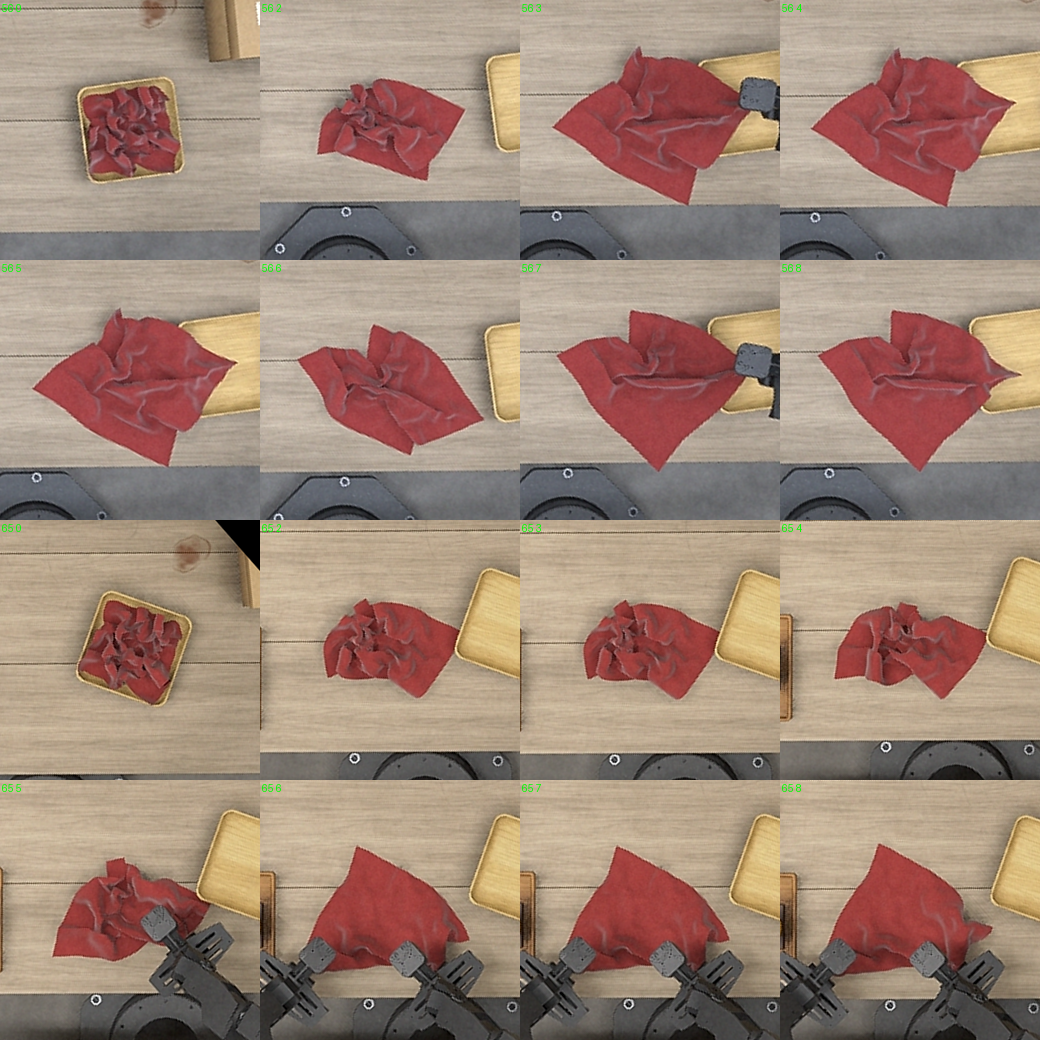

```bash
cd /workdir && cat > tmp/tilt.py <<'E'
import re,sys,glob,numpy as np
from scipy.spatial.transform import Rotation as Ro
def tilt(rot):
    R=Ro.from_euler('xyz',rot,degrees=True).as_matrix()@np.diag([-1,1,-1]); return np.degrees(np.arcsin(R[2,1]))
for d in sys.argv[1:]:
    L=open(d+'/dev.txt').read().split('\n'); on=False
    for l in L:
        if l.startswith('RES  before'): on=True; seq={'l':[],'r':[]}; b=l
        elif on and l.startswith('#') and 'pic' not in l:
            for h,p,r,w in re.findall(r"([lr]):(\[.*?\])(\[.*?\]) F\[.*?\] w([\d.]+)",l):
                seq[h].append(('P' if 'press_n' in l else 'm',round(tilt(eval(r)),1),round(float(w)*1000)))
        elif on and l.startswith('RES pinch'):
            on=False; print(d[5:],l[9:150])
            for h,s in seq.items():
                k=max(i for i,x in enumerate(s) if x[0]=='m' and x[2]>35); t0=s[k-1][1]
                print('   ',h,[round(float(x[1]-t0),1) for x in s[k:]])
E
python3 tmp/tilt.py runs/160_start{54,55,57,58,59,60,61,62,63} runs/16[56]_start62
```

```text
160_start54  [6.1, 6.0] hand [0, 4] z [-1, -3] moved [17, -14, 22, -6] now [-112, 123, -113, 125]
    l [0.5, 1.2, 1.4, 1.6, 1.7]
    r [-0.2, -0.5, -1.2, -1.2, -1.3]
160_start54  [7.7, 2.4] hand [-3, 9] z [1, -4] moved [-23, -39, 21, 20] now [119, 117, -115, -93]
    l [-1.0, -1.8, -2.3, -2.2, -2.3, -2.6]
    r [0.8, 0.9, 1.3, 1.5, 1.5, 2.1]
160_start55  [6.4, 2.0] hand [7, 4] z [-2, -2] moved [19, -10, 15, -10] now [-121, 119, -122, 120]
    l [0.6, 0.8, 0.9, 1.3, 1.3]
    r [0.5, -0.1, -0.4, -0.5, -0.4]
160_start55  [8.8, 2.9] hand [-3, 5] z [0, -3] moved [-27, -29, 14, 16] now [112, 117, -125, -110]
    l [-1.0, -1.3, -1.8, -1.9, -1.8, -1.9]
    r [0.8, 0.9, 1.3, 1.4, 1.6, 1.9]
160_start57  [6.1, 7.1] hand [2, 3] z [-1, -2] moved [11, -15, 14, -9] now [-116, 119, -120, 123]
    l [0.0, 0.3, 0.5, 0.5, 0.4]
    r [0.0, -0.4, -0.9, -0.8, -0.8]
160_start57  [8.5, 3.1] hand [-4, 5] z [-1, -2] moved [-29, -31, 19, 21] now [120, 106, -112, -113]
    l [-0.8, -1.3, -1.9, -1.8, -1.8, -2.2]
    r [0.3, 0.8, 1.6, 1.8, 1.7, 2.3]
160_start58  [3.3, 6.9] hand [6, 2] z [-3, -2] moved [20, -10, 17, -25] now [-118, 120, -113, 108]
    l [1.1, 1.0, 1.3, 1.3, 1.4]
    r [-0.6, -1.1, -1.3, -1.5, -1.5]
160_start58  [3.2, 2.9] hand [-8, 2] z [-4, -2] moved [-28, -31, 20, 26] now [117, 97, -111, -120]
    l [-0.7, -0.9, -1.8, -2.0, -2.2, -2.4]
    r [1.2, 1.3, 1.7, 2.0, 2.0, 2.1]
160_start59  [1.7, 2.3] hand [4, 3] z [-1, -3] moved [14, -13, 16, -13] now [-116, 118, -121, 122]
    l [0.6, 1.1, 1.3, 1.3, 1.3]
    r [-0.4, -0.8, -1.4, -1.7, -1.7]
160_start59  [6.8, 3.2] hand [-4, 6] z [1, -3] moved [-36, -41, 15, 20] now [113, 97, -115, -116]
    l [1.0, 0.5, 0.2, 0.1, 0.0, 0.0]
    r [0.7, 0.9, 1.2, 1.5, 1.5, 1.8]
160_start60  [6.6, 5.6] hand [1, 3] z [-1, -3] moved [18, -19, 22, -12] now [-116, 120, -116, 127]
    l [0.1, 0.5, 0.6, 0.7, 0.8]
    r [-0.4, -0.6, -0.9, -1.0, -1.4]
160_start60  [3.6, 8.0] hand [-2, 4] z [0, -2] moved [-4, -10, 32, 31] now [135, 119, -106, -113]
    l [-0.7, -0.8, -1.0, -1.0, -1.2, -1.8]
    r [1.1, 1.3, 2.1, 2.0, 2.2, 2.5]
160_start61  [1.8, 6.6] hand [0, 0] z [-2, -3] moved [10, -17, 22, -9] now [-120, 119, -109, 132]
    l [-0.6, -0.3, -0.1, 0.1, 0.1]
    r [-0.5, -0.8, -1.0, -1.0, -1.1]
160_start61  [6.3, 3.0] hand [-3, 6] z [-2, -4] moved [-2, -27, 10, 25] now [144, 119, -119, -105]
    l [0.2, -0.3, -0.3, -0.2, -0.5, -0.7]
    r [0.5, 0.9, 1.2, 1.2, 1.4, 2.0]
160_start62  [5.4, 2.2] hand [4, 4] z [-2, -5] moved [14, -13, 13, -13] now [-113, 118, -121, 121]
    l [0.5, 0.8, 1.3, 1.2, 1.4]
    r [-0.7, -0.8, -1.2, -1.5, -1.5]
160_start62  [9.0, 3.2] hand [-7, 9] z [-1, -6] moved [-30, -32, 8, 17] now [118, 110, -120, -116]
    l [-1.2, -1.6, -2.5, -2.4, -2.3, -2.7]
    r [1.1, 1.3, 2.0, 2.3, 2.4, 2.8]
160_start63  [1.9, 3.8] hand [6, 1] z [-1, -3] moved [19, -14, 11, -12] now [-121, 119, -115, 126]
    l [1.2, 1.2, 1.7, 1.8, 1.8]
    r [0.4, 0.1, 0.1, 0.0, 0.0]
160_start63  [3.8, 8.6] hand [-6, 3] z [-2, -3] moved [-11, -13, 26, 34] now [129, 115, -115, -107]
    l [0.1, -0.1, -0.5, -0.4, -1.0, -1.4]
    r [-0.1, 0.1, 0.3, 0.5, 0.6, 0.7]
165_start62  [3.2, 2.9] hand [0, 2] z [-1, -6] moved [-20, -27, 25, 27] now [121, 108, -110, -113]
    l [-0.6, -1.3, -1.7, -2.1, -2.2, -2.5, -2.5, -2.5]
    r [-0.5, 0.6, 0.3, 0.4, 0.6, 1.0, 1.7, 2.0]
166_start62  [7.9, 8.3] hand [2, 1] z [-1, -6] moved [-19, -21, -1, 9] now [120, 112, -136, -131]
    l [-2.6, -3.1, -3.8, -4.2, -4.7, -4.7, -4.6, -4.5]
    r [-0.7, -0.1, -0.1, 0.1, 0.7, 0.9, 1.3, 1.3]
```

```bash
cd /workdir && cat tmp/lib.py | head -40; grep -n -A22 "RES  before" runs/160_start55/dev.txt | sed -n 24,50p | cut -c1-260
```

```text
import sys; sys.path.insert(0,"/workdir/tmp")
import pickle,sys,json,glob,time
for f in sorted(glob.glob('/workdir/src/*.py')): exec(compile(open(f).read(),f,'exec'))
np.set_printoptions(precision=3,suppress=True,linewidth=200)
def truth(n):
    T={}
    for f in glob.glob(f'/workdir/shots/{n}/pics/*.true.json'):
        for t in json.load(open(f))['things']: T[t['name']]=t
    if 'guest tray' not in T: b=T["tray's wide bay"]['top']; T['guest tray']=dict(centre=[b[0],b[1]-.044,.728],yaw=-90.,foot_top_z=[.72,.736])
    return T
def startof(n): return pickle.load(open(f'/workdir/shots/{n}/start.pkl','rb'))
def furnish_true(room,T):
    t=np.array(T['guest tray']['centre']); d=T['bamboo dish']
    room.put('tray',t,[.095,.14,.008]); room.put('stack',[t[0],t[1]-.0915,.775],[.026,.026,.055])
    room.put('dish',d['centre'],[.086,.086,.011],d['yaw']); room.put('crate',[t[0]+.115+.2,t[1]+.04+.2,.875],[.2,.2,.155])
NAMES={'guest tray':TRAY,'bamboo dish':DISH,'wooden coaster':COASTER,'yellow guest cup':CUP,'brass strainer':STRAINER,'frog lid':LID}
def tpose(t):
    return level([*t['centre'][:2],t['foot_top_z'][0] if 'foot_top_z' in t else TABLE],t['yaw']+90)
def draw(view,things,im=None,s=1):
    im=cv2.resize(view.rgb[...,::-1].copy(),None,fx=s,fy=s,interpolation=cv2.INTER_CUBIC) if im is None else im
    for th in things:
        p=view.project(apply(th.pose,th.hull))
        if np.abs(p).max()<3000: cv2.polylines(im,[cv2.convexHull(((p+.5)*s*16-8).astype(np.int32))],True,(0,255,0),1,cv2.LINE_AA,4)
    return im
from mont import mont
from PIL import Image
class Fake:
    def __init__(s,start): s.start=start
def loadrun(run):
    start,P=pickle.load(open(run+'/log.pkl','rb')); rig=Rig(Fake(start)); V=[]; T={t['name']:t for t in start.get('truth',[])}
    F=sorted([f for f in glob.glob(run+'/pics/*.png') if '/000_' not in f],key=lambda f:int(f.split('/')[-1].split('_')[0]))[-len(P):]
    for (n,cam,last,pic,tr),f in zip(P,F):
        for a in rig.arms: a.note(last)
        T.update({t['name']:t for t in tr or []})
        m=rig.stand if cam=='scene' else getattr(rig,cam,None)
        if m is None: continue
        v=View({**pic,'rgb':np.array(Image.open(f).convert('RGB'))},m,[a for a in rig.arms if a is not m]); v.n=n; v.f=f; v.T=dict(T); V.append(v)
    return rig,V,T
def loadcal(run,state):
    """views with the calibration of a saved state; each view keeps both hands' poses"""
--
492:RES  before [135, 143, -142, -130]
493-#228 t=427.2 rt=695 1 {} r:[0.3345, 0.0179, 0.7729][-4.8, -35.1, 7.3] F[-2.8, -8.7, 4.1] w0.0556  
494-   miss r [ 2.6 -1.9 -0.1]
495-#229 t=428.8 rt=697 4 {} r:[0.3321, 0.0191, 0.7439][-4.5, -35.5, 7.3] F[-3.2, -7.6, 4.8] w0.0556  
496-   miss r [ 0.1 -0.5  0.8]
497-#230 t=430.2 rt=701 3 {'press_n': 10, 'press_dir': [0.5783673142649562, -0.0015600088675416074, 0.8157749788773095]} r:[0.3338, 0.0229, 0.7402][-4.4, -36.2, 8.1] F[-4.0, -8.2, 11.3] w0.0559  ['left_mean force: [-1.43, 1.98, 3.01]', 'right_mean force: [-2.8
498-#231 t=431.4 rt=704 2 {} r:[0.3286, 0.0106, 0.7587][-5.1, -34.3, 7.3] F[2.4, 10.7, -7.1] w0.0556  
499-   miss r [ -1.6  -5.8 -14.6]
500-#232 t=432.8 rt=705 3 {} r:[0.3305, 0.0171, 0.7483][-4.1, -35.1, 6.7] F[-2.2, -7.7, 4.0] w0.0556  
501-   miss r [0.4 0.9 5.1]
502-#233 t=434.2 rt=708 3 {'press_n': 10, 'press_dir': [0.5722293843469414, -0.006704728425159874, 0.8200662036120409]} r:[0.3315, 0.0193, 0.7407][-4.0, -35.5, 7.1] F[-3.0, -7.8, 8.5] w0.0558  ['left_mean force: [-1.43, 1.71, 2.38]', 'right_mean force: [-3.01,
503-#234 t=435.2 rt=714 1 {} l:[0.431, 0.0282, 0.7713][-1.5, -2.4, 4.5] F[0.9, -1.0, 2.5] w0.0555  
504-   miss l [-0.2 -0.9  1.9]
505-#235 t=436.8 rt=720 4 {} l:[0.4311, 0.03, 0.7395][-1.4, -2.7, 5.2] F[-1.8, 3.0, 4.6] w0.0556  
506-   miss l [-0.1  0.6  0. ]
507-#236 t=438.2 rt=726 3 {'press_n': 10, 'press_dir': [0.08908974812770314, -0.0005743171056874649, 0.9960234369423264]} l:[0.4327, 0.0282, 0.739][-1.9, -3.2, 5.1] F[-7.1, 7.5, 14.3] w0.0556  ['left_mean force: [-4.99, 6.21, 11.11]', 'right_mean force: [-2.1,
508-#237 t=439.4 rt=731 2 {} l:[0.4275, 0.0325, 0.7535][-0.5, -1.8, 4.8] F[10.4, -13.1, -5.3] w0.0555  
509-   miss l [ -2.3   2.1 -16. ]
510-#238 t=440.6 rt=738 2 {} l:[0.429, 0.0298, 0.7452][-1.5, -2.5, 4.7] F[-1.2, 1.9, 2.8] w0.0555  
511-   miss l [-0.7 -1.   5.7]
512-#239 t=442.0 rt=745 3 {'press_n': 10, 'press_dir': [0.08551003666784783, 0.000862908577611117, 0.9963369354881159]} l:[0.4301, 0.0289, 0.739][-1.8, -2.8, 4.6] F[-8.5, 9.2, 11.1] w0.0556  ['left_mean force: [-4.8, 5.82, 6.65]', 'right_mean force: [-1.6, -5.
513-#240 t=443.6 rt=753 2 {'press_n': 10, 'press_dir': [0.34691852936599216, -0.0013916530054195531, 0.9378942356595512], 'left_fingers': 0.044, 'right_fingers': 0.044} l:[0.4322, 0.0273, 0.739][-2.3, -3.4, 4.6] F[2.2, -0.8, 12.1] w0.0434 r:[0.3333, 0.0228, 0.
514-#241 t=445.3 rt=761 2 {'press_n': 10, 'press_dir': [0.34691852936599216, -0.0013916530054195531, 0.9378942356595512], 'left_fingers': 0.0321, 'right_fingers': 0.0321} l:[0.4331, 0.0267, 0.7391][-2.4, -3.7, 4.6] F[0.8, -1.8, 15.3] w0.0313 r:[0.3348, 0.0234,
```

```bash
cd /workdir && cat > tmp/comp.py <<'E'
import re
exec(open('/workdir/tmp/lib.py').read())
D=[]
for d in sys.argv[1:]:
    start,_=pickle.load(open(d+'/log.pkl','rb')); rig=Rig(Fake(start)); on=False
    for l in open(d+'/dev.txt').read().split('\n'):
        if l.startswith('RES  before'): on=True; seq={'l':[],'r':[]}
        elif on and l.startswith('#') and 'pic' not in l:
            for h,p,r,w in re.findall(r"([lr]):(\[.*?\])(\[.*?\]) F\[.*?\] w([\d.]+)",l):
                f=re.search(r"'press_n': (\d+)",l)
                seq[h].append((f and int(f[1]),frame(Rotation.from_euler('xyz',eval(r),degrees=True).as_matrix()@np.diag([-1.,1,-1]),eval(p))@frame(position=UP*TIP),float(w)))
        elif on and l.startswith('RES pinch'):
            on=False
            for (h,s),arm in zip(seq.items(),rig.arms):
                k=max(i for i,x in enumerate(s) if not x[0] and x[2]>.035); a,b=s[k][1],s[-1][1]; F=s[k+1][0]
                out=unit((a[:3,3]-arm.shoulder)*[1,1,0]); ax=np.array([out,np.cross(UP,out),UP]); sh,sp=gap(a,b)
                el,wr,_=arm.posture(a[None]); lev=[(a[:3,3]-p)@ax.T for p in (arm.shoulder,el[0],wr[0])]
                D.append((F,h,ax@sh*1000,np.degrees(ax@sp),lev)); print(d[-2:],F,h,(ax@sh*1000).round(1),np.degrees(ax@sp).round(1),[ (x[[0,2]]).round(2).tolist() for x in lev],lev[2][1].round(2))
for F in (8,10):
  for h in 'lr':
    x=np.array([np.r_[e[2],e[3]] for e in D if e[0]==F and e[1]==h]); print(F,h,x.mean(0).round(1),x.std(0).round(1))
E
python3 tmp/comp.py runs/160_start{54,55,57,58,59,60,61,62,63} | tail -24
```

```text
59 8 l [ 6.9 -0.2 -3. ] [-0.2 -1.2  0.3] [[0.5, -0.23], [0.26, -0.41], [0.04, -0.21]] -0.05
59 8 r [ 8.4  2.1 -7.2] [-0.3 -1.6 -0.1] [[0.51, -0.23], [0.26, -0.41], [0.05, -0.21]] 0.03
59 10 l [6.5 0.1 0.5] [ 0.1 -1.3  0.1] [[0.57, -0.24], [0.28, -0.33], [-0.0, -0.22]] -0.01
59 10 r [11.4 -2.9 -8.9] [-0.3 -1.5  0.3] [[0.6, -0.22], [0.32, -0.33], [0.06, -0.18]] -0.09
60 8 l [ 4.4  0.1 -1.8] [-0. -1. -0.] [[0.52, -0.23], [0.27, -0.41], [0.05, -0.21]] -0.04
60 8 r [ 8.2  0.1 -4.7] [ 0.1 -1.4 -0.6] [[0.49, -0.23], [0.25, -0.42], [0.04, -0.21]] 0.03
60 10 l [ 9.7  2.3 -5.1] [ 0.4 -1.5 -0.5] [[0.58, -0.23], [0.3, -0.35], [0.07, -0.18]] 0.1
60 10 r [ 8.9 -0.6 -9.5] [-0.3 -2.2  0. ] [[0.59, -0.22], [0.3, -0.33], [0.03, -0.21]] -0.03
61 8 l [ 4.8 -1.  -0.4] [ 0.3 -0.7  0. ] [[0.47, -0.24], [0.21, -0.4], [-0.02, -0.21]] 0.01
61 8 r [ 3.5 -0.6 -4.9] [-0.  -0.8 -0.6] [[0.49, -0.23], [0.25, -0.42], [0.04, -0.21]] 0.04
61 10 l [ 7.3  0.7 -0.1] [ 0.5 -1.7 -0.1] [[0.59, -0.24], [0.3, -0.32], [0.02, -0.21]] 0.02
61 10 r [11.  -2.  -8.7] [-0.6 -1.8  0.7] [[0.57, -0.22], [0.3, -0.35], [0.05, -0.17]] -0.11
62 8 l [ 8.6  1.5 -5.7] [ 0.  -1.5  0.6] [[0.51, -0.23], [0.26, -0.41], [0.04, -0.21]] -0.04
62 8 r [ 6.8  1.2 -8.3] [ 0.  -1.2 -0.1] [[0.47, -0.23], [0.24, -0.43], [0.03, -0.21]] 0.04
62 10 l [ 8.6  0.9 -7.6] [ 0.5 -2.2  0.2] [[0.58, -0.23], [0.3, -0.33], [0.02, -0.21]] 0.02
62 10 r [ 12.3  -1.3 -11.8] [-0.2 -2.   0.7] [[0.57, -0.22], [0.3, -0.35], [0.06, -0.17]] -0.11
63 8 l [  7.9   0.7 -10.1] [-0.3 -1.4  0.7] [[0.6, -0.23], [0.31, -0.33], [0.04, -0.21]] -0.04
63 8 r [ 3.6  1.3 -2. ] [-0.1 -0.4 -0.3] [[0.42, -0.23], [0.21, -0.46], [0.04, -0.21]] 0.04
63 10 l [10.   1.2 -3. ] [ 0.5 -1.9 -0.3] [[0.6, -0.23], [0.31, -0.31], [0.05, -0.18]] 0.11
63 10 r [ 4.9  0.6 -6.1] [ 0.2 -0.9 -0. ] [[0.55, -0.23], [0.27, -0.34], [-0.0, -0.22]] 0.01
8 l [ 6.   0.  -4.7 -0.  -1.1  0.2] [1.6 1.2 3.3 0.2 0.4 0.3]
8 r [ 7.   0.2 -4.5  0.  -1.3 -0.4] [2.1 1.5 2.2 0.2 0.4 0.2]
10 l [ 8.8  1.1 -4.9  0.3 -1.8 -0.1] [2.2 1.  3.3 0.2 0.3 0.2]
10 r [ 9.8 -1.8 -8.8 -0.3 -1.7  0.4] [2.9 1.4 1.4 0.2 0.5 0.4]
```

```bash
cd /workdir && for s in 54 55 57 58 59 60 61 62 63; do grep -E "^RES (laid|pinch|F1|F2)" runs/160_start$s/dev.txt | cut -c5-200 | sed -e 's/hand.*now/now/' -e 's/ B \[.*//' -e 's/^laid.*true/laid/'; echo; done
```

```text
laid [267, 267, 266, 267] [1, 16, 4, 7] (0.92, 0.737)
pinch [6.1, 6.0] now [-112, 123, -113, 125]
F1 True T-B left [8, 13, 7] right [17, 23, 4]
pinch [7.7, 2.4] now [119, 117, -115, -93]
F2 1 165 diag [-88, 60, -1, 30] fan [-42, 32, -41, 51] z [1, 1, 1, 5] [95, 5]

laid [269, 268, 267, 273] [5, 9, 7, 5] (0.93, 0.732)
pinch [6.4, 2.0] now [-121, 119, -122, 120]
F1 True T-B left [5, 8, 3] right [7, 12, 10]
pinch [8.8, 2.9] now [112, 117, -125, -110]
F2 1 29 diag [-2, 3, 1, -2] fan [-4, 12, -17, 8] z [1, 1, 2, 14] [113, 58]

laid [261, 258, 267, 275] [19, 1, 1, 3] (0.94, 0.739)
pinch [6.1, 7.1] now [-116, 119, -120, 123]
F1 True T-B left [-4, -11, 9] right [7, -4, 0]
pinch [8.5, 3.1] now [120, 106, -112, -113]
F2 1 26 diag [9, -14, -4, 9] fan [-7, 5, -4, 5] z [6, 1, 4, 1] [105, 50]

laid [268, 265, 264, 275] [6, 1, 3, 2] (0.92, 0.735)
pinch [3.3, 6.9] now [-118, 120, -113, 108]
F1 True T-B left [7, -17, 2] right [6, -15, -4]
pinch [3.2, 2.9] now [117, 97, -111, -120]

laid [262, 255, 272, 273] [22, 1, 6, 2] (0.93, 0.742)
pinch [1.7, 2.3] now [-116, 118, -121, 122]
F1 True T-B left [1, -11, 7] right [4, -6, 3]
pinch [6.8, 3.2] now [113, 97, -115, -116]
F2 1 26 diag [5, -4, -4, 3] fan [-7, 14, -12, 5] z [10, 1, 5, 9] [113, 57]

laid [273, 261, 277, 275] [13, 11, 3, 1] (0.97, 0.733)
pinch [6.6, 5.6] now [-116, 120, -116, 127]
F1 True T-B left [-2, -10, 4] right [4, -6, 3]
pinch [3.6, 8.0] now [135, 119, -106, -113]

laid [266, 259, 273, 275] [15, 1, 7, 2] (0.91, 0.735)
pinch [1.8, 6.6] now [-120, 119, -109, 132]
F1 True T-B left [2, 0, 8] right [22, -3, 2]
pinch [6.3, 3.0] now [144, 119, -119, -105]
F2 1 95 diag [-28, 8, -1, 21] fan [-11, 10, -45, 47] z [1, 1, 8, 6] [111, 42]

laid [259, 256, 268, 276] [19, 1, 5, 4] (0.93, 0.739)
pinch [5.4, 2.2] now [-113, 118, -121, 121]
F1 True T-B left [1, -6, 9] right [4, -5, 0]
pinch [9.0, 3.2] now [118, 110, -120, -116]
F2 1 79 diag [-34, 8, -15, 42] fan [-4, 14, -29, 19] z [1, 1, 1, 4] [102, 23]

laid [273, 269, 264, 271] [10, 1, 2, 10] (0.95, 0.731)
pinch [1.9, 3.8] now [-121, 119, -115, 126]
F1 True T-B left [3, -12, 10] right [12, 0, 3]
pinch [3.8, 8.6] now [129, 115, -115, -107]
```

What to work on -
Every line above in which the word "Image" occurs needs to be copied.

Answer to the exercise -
from PIL import Image
        v=View({**pic,'rgb':np.array(Image.open(f).convert('RGB'))},m,[a for a in rig.arms if a is not m]); v.n=n; v.f=f; v.T=dict(T); V.append(v)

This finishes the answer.